L’affare sembra quindi concluso, viene proposto un brindisi ma, come lo spettatore ha appreso poco prima, Tommy è ora un uomo sobrio – quantomeno per quanto riguarda l’alcol – e, a quanto pare, non essere un alcolista negli anni ’30 era motivo di vergogna e scherno da parte di chiunque. A ridere per ultimo, però, sarà lo stesso Tommy, a conoscenza dell’identità di un presunto traditore tra le fila degli uomini dello zio Jack, sussurrato ad un orecchio con la glaciale compostezza che da sempre caratterizza il personaggio di Cillian Murphy.

FAMILY BUSINESS


I now realize that whisky is just fuel for the loud engines inside your head.

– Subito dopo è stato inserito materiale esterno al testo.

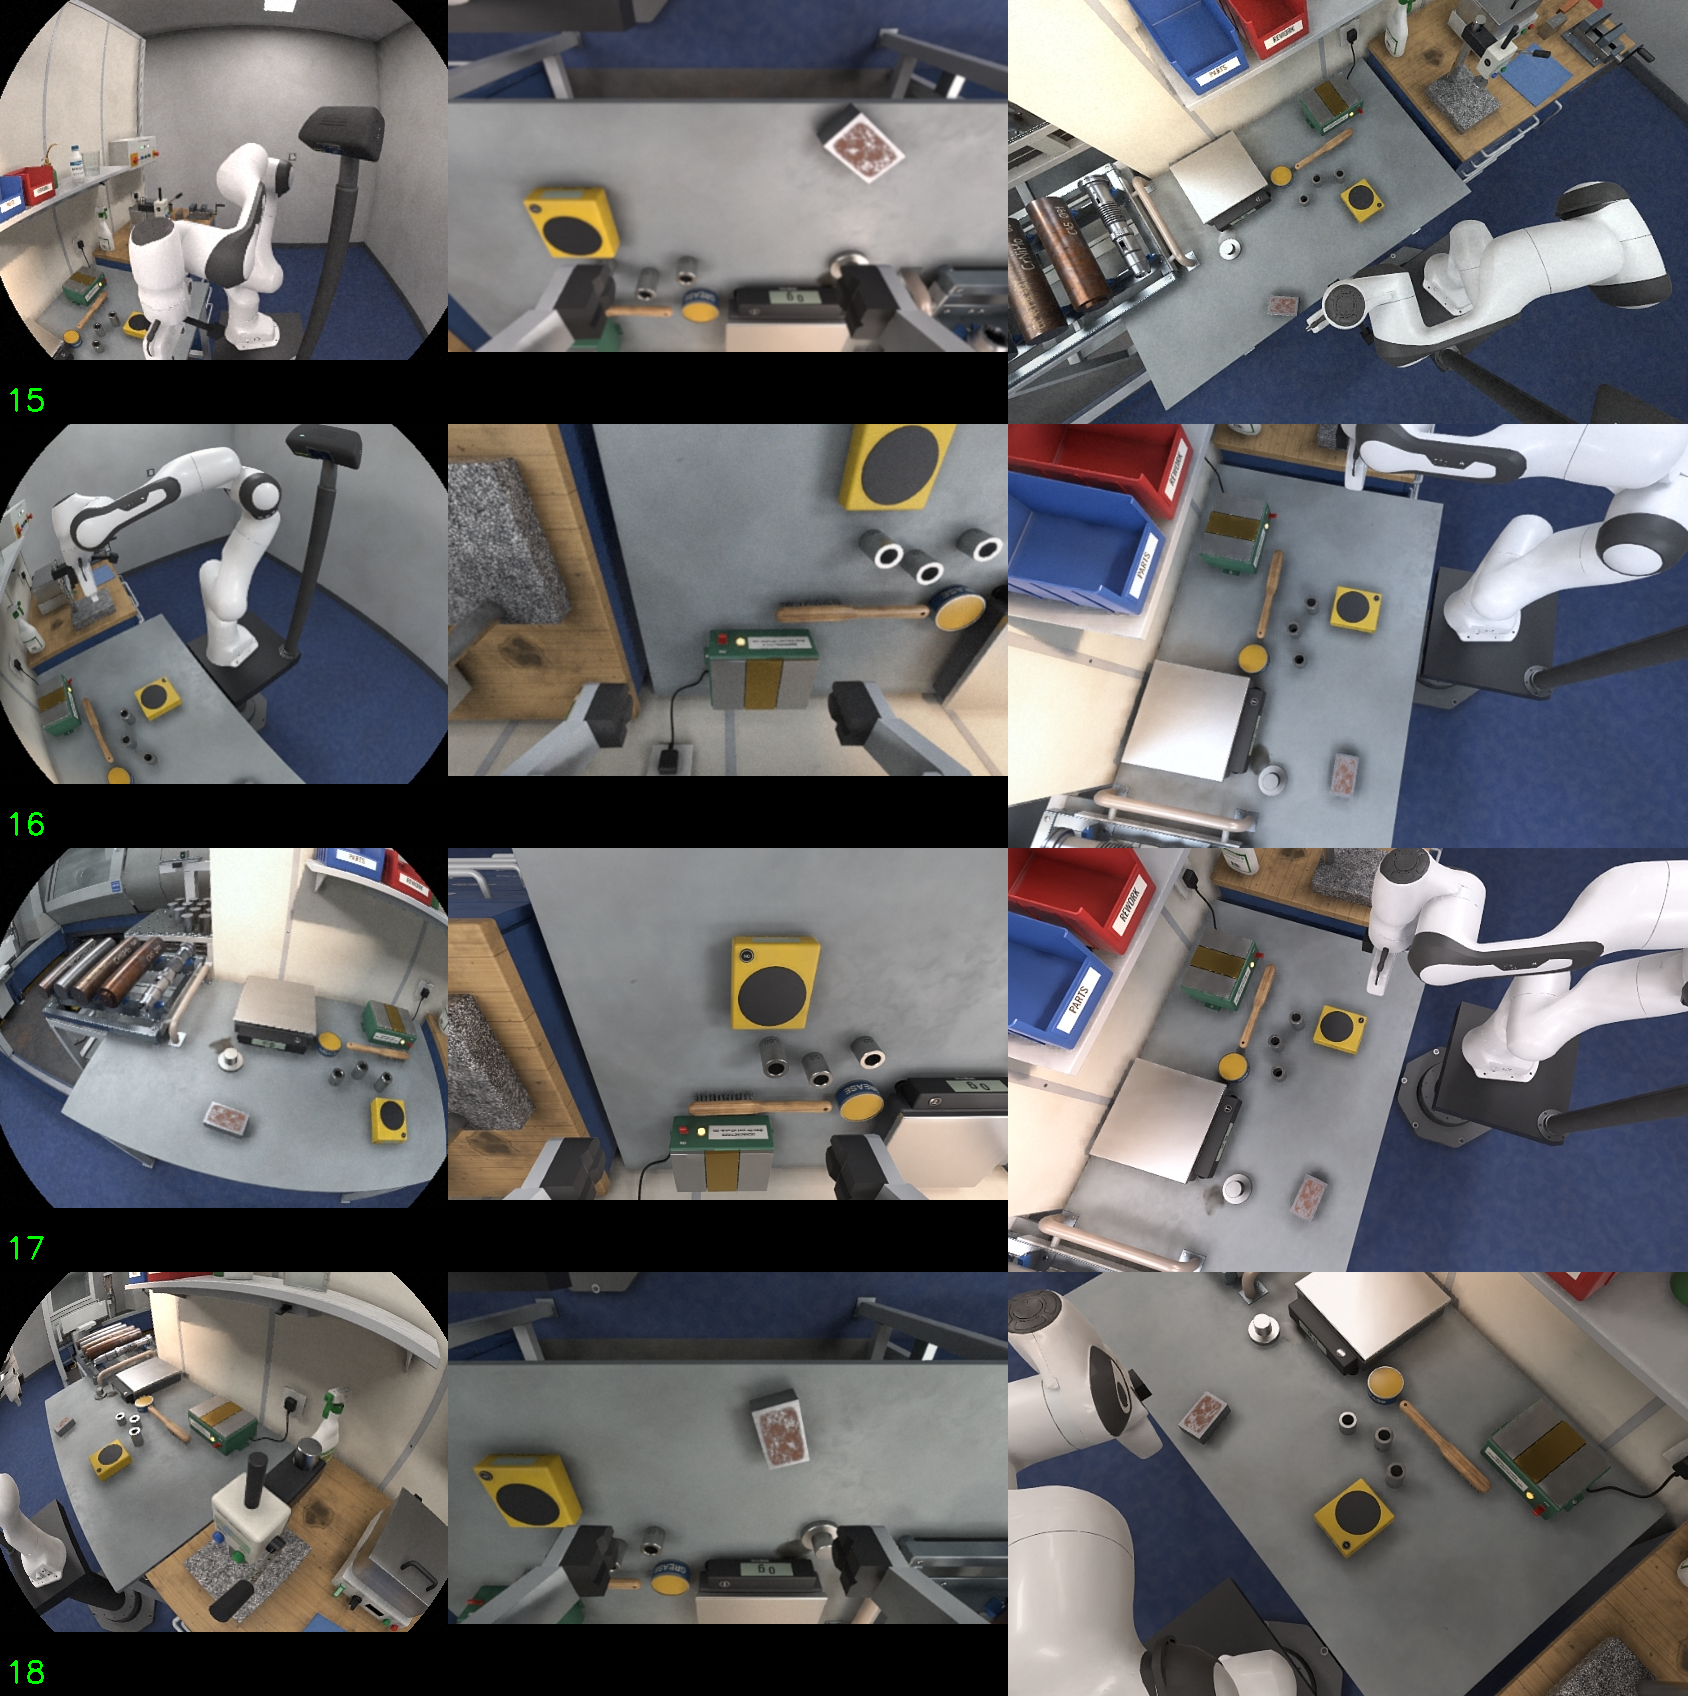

Se la morte di Polly ha spinto Thomas a liberarsi dalla schiavitù impostagli dall’alcol, rendendolo visibilmente più lucido e concentrato, sorte diversa ha atteso il più grande degli Shelby. Arthur infatti ricade nel tunnel della dipendenza, stavolta da oppio, impersonando il peggior Babbo Natale della storia e riportando il personaggio a confrontarsi nuovamente con i suoi demoni più oscuri.
Si tratta comunque di una parentesi molto breve in un episodio principalmente Tommy-centrico e che lascia invece più spazio a Michael e Gina, che in questa stagione sembrano occupare un ruolo di rilievo rispetto alle precedenti. Il tema della vendetta nei confronti del fratello sembra essere uno degli aspetti più importanti messi in scena finora, oltre che costituire un ottimo stratagemma per generare continua tensione nel corso dei vis a vis ra i due personaggi.
La partita a scacchi è cominciata e Thomas ha già fatto la sua prima mossa, incastrando Michael e facendolo arrestare con la minaccia di tenerlo dentro per un bel po’ di tempo, tentando di convincere nel frattempo la moglie a fare da tramite tra lui e Jack Nelson con la minaccia di entrare in affare con gli ebrei di Solomon. La ritrovata lucidità di Tommy sembra aver riportato il personaggio ai fasti delle prime stagioni, prima della scomparsa di Grace e del successivo crollo psicologico, ma la partita è appena cominciata e Michael non sembra intenzionato ad arrendersi così facilmente senza prima combattere.

 

THUMBS UP THUMBS DOWN
  • Come al solito uno spettacolo per gli occhi
  • L’ignoranza di Tommy Shelby quando è sobrio
  • Prima scena dedicata ad Arthur: lui strafatto sulle scale che non sa manco come si chiama
  • La vendetta promessa da Michael
  • Più spazio ad Anya Taylor-Joy e alla sua Gina
  • Il faccia a faccia finale tra Michael e Tommy
  • Nulla di rilevante

 

Si potrebbe tranquillamente cominciare con la massima valutazione ma trattandosi di un episodio molto introduttivo ci si accontenta di un Thank in attesa, probabilmente, di una lunga sfilza di Bless ad accompagnare la corsa finale della serie.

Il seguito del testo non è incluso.